Warga penghuni Apartemen Bale Hinggil yang unitnya mengalami pemutusan aliran listrik dan air mengadu ke Komisi C DPRD Kota Surabaya.@KBID-2025.

KAMPUNGBERITA.ID-Meski sudah dimediasi oleh Wali Kota Surabaya Eri Cahyadi dan Wawali Armuji, serta DPRD Kota Surabaya, tetap saja tak ada titik temu. Warga penghuni Apartemen Bale Hinggil yang mengalami pemutusan aliran listrik dan air bersih kembali mengadu ke Komisi C, Rabu (9/4/2025).

Merespons aduan warga tersebut, Komisi C DPRD Kota Surabaya menggelar hearing dengan OPD terkait dan dengan pengembang PT Tlatah Gema Anugerah (PT TGA) dan pengelola Apartemen Bale Hinggil PT Tata Kelola Sarana (PT TKS).

Dalam aduannya, warga penghuni Apartemen Bale Hinggil yang diwakili Pembina Bale Hinggil Community (BHC), Cun Indra Pranawa intinya ingin kebutuhan dasar berupa listrik dan air bersih itu diaktifkan atau dibuka kembali.
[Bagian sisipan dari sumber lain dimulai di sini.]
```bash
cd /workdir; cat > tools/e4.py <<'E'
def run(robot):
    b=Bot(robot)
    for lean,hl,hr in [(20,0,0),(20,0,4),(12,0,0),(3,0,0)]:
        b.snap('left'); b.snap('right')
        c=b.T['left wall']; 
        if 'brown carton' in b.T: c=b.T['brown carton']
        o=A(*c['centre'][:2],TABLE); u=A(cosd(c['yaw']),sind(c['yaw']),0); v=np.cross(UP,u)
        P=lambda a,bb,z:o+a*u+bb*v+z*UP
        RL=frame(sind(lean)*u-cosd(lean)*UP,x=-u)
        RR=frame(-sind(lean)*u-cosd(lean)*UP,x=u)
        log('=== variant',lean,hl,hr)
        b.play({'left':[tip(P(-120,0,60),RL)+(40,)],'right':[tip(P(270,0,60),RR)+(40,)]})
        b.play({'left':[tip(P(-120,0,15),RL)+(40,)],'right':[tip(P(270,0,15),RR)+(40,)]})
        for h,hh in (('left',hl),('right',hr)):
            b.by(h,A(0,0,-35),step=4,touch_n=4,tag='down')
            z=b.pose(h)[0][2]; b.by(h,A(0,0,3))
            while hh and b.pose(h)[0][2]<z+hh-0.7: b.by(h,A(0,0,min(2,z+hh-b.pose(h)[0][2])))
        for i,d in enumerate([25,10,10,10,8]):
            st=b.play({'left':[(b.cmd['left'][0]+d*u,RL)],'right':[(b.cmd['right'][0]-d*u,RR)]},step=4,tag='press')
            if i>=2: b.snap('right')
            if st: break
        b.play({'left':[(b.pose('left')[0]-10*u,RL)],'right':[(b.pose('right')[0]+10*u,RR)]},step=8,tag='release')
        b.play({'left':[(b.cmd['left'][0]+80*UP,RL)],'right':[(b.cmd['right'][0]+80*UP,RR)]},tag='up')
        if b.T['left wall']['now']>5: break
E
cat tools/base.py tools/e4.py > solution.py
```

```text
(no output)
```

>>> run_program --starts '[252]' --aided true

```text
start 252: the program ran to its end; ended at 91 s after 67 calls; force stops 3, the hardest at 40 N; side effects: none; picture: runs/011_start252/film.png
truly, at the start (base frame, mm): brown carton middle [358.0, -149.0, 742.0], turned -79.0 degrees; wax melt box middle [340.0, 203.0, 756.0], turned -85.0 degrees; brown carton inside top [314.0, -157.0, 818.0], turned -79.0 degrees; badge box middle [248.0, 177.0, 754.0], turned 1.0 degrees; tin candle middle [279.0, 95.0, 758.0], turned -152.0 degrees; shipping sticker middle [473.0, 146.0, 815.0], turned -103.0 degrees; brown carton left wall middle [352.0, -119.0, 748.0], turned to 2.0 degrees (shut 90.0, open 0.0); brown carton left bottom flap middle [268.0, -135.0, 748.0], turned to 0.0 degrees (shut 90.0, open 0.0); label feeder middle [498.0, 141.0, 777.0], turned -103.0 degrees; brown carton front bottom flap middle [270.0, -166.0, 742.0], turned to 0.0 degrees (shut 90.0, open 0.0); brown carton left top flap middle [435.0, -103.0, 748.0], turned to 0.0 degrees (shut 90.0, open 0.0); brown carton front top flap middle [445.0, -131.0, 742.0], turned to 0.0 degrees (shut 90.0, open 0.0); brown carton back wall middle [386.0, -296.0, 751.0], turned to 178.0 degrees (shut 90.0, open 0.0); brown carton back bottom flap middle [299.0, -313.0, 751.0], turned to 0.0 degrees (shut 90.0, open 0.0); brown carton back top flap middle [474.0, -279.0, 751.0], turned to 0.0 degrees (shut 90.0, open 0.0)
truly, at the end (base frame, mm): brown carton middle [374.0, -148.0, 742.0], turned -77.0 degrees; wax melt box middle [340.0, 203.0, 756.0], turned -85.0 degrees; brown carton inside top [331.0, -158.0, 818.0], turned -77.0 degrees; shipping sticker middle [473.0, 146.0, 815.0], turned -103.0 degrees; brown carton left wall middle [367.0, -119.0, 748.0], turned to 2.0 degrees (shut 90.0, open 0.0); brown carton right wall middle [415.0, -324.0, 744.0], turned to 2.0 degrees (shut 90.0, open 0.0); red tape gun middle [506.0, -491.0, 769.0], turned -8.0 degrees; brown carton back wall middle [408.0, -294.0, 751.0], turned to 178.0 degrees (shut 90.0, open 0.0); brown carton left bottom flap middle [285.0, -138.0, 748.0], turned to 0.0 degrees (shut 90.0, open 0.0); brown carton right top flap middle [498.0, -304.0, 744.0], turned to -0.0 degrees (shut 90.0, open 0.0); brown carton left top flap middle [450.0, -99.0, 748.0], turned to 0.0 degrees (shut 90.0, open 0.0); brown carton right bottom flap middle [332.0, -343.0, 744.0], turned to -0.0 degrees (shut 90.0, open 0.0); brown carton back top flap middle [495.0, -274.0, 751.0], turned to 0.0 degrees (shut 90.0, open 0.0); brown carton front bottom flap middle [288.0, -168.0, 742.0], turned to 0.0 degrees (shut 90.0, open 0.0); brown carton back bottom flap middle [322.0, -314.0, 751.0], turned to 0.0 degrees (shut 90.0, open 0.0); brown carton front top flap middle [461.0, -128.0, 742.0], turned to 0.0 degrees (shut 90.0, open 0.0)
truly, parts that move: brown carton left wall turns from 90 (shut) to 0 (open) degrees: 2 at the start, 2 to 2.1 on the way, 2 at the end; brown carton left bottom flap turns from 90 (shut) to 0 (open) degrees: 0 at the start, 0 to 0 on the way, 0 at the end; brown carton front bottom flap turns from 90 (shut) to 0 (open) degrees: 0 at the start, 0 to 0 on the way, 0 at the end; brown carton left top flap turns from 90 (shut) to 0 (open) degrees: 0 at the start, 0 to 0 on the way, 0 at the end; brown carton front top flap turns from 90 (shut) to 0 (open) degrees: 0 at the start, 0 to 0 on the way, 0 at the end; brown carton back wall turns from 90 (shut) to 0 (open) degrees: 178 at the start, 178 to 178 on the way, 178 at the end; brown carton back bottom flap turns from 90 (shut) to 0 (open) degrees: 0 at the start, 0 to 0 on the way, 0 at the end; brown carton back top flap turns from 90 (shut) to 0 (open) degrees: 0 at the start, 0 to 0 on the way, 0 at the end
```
Karena penghuni sangat menderita tanpa listrik dan air. “Ya bagaimana caranya sesegera mungkin penghuni bisa hidup dengan layak lagi,”ujar dia.

Dia menegaskan, warga penghuni unit tak bisa memenuhi apa yang diminta pengelola karena terkendala aturan perundangan yang ada. Di mana selama sertifikat (SHM) dan AJB belum diterima penghuni, maka biaya ditanggung pengembang. Persoalannya, pengembang telah menggadaikan sertifikat induk ke Bank Bukopin.

“Kami punya bukti sertifikat induk apartemen kami yang sudah kita beli, kini dalam status jaminan di Bank Bukopin,”ungkap dia.

Lebih jauh, Cun Indra Pranawa menyatakan, dengan memutus aliran listrik dan air bersih itu menunjukkan jika pengelola bersikap arogan.

“Lebih baik kita bayar ke badan khusus yang ditunjuk daripada hidup dalam pemerasan,” jelas dia.

Apalagi, menurut
Cun Indra Pranawa, sejak 31 Desember 2024, PT TKS sudah tak bisa mengelola lagi karena masa perjanjiannya sudah habis.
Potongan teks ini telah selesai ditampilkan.